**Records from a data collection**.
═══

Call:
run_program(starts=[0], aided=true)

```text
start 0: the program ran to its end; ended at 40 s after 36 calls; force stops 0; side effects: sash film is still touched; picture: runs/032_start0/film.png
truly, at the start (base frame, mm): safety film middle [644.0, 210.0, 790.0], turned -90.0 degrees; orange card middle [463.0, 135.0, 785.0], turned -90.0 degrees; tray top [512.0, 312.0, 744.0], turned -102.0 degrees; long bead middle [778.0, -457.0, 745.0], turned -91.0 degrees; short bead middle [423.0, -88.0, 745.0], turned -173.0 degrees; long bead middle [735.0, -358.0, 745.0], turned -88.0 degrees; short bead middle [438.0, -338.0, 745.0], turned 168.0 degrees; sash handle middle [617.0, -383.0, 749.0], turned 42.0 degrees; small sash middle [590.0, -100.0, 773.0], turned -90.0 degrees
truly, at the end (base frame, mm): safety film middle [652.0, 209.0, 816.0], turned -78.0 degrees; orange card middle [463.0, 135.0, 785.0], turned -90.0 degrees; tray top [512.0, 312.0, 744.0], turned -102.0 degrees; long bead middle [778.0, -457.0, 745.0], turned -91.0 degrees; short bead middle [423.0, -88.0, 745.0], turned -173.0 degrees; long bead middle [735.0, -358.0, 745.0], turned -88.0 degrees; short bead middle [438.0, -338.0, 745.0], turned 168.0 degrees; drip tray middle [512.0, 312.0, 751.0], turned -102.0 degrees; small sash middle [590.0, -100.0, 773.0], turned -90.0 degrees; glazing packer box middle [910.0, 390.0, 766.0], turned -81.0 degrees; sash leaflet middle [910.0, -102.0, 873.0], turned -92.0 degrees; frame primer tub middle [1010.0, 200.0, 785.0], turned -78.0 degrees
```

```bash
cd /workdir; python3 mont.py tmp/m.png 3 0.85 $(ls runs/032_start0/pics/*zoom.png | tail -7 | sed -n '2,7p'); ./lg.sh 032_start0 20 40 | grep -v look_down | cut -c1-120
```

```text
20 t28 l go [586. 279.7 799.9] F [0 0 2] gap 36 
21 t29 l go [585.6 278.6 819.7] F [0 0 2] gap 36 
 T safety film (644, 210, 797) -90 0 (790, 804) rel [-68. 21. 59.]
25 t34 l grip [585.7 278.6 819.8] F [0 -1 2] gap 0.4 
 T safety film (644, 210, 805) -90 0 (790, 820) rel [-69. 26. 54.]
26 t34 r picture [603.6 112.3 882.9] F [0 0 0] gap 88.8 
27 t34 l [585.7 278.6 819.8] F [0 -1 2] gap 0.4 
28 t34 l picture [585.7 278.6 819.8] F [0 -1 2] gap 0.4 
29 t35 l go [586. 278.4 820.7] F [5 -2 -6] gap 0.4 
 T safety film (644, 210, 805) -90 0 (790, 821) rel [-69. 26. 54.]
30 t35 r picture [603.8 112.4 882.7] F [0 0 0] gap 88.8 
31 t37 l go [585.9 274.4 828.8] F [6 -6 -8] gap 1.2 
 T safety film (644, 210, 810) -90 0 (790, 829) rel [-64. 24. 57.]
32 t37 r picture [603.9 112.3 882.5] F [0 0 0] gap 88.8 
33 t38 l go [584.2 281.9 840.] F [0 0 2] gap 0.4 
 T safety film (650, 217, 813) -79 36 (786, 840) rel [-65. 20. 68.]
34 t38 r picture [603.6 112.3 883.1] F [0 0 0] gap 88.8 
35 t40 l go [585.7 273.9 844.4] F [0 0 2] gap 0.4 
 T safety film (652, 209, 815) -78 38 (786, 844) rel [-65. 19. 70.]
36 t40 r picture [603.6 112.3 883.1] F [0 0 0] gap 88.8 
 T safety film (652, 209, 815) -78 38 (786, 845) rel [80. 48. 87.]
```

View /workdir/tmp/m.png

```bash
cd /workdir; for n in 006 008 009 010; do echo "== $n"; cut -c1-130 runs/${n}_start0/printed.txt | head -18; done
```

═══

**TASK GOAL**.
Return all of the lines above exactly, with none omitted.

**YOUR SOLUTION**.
Call:
run_program(starts=[0], aided=true)

```text
start 0: the program ran to its end; ended at 40 s after 36 calls; force stops 0; side effects: sash film is still touched; picture: runs/032_start0/film.png
truly, at the start (base frame, mm): safety film middle [644.0, 210.0, 790.0], turned -90.0 degrees; orange card middle [463.0, 135.0, 785.0], turned -90.0 degrees; tray top [512.0, 312.0, 744.0], turned -102.0 degrees; long bead middle [778.0, -457.0, 745.0], turned -91.0 degrees; short bead middle [423.0, -88.0, 745.0], turned -173.0 degrees; long bead middle [735.0, -358.0, 745.0], turned -88.0 degrees; short bead middle [438.0, -338.0, 745.0], turned 168.0 degrees; sash handle middle [617.0, -383.0, 749.0], turned 42.0 degrees; small sash middle [590.0, -100.0, 773.0], turned -90.0 degrees
truly, at the end (base frame, mm): safety film middle [652.0, 209.0, 816.0], turned -78.0 degrees; orange card middle [463.0, 135.0, 785.0], turned -90.0 degrees; tray top [512.0, 312.0, 744.0], turned -102.0 degrees; long bead middle [778.0, -457.0, 745.0], turned -91.0 degrees; short bead middle [423.0, -88.0, 745.0], turned -173.0 degrees; long bead middle [735.0, -358.0, 745.0], turned -88.0 degrees; short bead middle [438.0, -338.0, 745.0], turned 168.0 degrees; drip tray middle [512.0, 312.0, 751.0], turned -102.0 degrees; small sash middle [590.0, -100.0, 773.0], turned -90.0 degrees; glazing packer box middle [910.0, 390.0, 766.0], turned -81.0 degrees; sash leaflet middle [910.0, -102.0, 873.0], turned -92.0 degrees; frame primer tub middle [1010.0, 200.0, 785.0], turned -78.0 degrees
```

```bash
cd /workdir; python3 mont.py tmp/m.png 3 0.85 $(ls runs/032_start0/pics/*zoom.png | tail -7 | sed -n '2,7p'); ./lg.sh 032_start0 20 40 | grep -v look_down | cut -c1-120
```

```text
20 t28 l go [586. 279.7 799.9] F [0 0 2] gap 36 
21 t29 l go [585.6 278.6 819.7] F [0 0 2] gap 36 
 T safety film (644, 210, 797) -90 0 (790, 804) rel [-68. 21. 59.]
25 t34 l grip [585.7 278.6 819.8] F [0 -1 2] gap 0.4 
 T safety film (644, 210, 805) -90 0 (790, 820) rel [-69. 26. 54.]
26 t34 r picture [603.6 112.3 882.9] F [0 0 0] gap 88.8 
27 t34 l [585.7 278.6 819.8] F [0 -1 2] gap 0.4 
28 t34 l picture [585.7 278.6 819.8] F [0 -1 2] gap 0.4 
29 t35 l go [586. 278.4 820.7] F [5 -2 -6] gap 0.4 
 T safety film (644, 210, 805) -90 0 (790, 821) rel [-69. 26. 54.]
30 t35 r picture [603.8 112.4 882.7] F [0 0 0] gap 88.8 
31 t37 l go [585.9 274.4 828.8] F [6 -6 -8] gap 1.2 
 T safety film (644, 210, 810) -90 0 (790, 829) rel [-64. 24. 57.]
32 t37 r picture [603.9 112.3 882.5] F [0 0 0] gap 88.8 
33 t38 l go [584.2 281.9 840.] F [0 0 2] gap 0.4 
 T safety film (650, 217, 813) -79 36 (786, 840) rel [-65. 20. 68.]
34 t38 r picture [603.6 112.3 883.1] F [0 0 0] gap 88.8 
35 t40 l go [585.7 273.9 844.4] F [0 0 2] gap 0.4 
 T safety film (652, 209, 815) -78 38 (786, 844) rel [-65. 19. 70.]
36 t40 r picture [603.6 112.3 883.1] F [0 0 0] gap 88.8 
 T safety film (652, 209, 815) -78 38 (786, 845) rel [80. 48. 87.]
```

View /workdir/tmp/m.png

```bash
cd /workdir; for n in 006 008 009 010; do echo "== $n"; cut -c1-130 runs/${n}_start0/printed.txt | head -18; done
```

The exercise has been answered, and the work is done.